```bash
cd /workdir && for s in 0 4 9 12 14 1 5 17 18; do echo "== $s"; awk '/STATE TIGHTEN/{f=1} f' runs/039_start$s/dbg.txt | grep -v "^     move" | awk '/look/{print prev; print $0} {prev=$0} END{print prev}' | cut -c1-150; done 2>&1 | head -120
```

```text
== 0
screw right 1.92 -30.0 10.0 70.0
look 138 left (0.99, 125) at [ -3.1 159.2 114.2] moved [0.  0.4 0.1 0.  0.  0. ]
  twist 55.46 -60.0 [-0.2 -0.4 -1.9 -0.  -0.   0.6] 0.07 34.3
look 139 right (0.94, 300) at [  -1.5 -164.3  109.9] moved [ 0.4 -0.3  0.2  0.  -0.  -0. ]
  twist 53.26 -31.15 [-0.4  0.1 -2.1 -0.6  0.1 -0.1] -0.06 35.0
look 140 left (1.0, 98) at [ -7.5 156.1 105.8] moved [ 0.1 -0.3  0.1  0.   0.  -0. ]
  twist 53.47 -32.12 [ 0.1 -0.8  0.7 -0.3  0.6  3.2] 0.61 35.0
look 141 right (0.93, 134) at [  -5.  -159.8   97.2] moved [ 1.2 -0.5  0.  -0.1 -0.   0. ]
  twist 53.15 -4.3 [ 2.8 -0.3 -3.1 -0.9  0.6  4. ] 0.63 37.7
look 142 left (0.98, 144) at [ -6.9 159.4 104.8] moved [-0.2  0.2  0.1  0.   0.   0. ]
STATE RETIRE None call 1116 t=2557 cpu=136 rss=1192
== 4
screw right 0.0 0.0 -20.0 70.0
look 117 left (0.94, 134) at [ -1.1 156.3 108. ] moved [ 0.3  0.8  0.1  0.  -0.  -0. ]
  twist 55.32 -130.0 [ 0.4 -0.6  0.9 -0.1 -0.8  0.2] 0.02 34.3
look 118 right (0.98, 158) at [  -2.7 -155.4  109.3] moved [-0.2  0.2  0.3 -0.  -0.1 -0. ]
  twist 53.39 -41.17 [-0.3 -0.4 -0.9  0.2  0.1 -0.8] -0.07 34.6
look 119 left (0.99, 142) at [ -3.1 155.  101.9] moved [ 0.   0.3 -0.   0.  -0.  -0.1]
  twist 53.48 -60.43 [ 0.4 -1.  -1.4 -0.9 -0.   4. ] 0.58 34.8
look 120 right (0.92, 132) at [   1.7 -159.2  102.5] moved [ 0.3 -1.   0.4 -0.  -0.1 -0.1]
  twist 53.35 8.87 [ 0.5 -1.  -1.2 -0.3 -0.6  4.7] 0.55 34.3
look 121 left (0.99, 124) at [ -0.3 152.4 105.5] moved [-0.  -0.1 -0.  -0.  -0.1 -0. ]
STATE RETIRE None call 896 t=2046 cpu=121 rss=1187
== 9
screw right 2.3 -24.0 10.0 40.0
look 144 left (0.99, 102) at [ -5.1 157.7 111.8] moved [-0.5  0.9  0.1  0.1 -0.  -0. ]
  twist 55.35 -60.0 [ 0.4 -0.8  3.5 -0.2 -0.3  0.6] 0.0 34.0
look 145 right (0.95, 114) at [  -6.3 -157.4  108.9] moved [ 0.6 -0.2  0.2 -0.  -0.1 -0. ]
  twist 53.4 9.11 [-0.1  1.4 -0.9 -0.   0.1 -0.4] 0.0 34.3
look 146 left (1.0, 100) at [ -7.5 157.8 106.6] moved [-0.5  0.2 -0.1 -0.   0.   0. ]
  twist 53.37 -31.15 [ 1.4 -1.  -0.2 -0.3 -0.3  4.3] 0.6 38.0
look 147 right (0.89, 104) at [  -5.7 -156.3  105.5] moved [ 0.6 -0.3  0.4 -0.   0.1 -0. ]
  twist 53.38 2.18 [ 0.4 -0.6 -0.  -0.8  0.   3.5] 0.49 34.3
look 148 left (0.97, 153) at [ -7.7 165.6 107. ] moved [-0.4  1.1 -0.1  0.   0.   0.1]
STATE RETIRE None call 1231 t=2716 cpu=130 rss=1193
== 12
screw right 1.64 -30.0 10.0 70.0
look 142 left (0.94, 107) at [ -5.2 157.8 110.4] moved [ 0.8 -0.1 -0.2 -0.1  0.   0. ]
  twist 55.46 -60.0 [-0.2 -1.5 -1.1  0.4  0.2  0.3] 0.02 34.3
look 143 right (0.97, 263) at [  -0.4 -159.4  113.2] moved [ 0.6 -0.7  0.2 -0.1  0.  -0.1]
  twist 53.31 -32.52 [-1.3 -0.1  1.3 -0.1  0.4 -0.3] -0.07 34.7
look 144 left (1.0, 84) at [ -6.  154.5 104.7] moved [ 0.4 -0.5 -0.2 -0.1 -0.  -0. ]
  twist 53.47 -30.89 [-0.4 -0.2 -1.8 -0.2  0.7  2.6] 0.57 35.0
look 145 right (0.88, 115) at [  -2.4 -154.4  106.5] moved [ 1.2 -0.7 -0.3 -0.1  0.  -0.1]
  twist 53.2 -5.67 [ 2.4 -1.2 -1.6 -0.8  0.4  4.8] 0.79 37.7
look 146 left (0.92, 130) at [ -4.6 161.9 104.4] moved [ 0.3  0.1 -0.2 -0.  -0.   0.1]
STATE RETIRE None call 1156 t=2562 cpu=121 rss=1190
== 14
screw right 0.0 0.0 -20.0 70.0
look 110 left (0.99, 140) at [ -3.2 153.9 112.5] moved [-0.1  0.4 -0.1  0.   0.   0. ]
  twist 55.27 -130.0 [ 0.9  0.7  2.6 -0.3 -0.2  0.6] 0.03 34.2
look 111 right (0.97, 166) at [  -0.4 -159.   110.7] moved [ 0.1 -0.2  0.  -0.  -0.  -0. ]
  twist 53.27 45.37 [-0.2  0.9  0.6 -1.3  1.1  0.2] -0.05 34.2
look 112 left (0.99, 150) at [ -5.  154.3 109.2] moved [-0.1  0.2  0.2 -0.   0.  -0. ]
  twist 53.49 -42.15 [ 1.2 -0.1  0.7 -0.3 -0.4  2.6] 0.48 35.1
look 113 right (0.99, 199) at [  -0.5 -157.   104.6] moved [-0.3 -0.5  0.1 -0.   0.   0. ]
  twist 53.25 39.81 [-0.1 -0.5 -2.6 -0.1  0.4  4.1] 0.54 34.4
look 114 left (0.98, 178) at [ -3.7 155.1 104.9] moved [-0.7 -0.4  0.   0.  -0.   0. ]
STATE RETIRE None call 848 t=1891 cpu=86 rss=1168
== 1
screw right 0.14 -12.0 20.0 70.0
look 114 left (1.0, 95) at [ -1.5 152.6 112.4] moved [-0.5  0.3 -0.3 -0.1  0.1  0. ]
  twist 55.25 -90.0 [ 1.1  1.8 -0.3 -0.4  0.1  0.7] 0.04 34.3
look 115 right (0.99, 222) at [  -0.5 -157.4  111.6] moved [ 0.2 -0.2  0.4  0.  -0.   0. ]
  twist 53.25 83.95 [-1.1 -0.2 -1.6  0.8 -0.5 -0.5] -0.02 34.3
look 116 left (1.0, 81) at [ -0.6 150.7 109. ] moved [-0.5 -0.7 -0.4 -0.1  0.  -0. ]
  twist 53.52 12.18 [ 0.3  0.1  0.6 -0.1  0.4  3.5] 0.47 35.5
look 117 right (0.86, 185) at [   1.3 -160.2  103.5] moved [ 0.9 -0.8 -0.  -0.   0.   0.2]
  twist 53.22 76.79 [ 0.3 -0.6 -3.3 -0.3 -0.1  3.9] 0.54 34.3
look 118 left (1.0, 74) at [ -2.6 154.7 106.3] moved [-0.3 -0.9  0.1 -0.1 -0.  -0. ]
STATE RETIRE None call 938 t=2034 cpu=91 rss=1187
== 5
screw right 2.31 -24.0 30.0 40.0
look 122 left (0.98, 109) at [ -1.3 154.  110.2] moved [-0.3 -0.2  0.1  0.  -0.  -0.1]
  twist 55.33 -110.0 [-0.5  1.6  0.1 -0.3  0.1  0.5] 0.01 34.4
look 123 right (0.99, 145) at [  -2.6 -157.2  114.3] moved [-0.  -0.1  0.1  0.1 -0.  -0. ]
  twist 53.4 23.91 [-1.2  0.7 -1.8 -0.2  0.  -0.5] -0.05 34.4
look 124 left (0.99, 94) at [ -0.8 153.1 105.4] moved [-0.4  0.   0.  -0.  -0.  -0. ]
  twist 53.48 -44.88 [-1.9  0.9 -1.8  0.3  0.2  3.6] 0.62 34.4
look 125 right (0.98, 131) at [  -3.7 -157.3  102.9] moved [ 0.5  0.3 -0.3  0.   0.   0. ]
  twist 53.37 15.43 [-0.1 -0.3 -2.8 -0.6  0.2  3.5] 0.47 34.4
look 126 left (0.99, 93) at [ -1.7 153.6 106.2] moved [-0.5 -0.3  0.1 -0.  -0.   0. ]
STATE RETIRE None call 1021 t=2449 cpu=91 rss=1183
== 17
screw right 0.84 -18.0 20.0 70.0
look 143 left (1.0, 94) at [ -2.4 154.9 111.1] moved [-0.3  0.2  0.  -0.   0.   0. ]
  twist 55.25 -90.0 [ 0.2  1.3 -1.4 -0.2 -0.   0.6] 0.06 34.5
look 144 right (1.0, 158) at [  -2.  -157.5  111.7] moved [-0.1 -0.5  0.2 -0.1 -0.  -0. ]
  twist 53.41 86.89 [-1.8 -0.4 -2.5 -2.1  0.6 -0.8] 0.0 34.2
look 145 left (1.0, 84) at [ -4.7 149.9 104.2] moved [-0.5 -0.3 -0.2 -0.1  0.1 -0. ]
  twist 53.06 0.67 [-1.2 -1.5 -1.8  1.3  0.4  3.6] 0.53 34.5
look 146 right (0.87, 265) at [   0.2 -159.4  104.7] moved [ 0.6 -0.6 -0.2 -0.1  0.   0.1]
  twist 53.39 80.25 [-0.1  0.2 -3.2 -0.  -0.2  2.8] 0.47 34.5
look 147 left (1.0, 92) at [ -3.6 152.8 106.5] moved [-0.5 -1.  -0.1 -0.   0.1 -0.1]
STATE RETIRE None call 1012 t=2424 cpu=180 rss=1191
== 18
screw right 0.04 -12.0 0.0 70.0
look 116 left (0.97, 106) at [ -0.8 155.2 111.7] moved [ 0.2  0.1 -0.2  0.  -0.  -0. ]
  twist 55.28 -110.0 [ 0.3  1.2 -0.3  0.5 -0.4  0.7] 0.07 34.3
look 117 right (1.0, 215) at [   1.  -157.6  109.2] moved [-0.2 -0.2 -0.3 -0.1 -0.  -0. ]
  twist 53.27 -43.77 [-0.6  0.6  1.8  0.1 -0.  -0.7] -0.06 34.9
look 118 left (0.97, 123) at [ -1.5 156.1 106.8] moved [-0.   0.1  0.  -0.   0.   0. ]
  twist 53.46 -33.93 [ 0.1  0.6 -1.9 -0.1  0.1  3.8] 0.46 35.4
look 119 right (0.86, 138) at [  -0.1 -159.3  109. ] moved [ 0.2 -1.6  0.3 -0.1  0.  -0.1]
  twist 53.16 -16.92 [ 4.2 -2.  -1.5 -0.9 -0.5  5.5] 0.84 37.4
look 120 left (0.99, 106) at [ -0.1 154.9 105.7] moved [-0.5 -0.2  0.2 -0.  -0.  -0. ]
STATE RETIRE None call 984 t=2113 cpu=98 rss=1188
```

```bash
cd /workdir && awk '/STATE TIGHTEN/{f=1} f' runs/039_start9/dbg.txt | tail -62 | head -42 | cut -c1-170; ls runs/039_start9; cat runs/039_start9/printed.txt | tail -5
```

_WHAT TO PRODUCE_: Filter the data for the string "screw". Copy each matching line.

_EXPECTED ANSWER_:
screw right 1.92 -30.0 10.0 70.0
screw right 0.0 0.0 -20.0 70.0
screw right 2.3 -24.0 10.0 40.0
screw right 1.64 -30.0 10.0 70.0
screw right 0.0 0.0 -20.0 70.0
screw right 0.14 -12.0 20.0 70.0
screw right 2.31 -24.0 30.0 40.0
screw right 0.84 -18.0 20.0 70.0
screw right 0.04 -12.0 0.0 70.0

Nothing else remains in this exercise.